Social science cannot clearly answer whether gay parents produce gay children, and if so, whether the cause is environmental or genetic. University of Virginia professor Patterson, considered a leading researcher in the field, says she has reviewed 22 studies involving offspring of gays ranging from toddlers to adults. She found none convincing that the children had suffered or were more than normally inclined to be gay. Says Patterson: "It's a question of ignorance or fear." Her own research includes studying the sexual identity, social skills and self-image of 37 children (average age: 6) of lesbians in the San Francisco area in 1990 and '91. "The basic finding," she says, "was that children of lesbian parents are developing much like children of heterosexual parents."
Conservatives discredit Patterson by pointing out that she is an acknowledged lesbian, with a presumed ideological interest in the subject she studies.
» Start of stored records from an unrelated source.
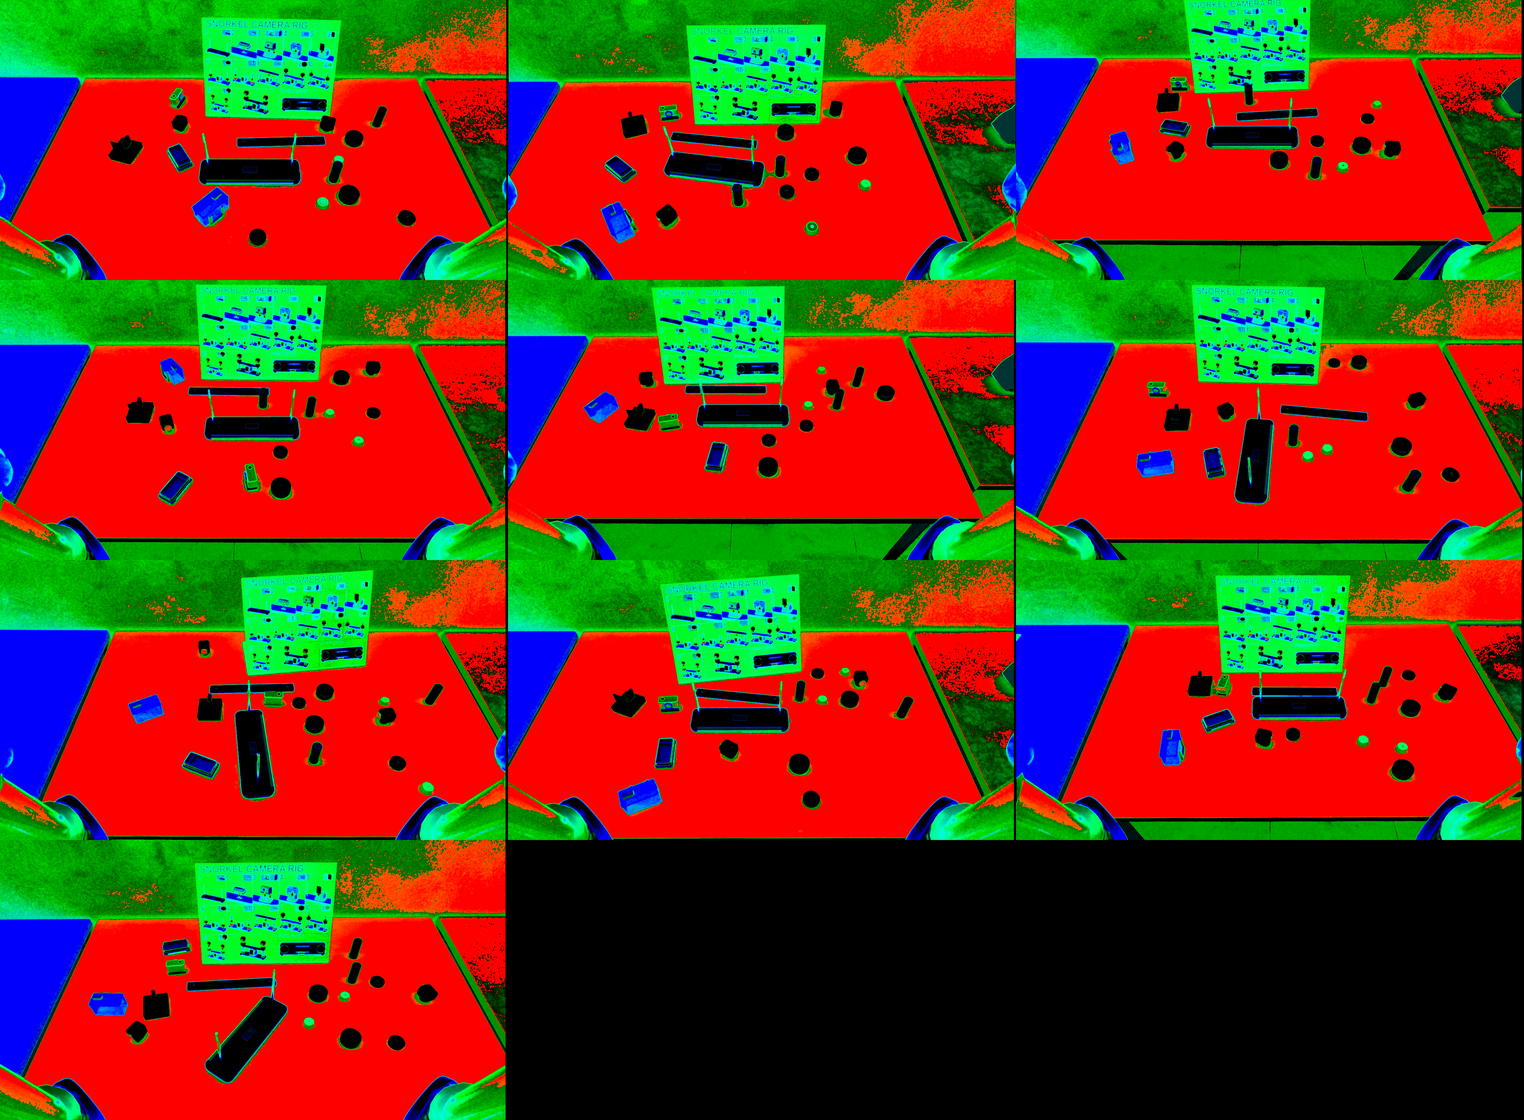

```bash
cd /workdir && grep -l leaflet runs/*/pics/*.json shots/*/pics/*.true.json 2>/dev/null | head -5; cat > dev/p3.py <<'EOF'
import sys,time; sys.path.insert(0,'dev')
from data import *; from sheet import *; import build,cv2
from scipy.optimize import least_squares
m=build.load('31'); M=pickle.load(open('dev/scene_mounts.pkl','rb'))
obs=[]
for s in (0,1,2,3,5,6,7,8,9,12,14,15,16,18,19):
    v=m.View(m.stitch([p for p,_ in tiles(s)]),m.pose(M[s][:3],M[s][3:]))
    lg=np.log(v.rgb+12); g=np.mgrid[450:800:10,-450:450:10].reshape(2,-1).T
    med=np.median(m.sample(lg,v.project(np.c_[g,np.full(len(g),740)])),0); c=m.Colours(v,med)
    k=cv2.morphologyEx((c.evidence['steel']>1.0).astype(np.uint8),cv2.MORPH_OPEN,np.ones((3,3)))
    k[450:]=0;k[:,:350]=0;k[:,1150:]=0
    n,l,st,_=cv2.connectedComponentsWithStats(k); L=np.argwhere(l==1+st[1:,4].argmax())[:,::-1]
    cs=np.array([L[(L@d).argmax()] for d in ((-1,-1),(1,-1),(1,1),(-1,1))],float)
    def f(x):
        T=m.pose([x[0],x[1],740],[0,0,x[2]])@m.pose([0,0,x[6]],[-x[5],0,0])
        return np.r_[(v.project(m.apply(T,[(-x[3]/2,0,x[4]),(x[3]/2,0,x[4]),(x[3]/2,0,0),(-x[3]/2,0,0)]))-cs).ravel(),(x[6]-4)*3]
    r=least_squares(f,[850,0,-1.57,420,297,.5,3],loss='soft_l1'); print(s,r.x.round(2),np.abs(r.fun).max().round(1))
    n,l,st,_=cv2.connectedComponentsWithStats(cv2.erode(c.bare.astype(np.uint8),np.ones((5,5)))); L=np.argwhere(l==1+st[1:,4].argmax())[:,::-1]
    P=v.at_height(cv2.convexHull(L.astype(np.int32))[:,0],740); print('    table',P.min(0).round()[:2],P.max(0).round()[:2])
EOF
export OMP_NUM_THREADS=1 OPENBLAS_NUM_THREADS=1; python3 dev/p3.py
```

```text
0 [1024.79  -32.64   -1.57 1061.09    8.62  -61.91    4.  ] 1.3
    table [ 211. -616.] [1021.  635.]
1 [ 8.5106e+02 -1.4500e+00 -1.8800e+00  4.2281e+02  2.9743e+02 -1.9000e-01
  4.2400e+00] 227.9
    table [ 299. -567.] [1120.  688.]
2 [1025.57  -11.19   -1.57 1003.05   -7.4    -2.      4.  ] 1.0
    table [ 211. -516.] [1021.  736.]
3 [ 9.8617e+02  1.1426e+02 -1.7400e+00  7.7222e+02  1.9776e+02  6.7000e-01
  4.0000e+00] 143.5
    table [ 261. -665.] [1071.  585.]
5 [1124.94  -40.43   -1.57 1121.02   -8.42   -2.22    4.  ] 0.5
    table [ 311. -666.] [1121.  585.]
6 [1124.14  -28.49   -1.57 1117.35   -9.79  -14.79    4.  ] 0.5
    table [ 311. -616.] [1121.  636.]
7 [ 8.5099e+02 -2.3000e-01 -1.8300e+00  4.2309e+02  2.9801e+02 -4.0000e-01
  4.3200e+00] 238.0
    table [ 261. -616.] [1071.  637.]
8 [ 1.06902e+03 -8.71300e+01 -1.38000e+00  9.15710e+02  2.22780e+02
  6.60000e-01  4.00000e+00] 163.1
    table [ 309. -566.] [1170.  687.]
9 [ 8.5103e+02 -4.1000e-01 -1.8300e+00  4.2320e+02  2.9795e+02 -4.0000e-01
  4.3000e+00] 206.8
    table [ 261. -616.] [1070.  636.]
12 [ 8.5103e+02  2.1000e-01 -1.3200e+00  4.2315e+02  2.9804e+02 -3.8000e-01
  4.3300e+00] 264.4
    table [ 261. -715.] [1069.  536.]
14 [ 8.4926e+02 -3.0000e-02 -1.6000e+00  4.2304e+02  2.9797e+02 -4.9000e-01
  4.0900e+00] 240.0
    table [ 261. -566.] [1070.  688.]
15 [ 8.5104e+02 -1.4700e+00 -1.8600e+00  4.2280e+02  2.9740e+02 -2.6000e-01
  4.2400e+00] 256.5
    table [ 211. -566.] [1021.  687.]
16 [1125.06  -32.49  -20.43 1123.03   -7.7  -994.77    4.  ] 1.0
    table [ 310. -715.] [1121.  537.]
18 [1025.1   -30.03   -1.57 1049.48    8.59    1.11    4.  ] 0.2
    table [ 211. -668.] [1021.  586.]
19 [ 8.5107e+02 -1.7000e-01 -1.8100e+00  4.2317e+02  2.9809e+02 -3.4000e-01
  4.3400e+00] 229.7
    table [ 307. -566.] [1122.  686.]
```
They counter with the Family Research Institute study of 1983 and a further survey in Dallas in 1984. Of 5,162 respondents, only 17 reported having had a homosexual parent. Of those, 11 "explicitly attributed their sexual orientation, in part at least, to parental homosexuality." Even the people who conducted this survey concede that the sample was far too small to be reliable. Moreover, if recent research is right in suggesting a genetic basis for homosexuality, it may be that parental role models have little or no influence. Conservatives retort that common sense suggests children are apt to emulate Mom and Dad -- or Mom and Mom, or Dad and Dad.
Most people agree that a child is best off growing up in an intact family with two loving parents. Most heterosexuals, and even a lot of gays, think it is better if there is one parent of each gender. Rarely is that the choice. Custody battles arise because parents split up. Children available for adoption have already lost their birth parents. Children conceived by artificial insemination would not otherwise have been born. For Tyler Bottoms and countless children like him, abstract assumptions about bettering his future mean far less than the present pain and confusion of having his family at odds over him.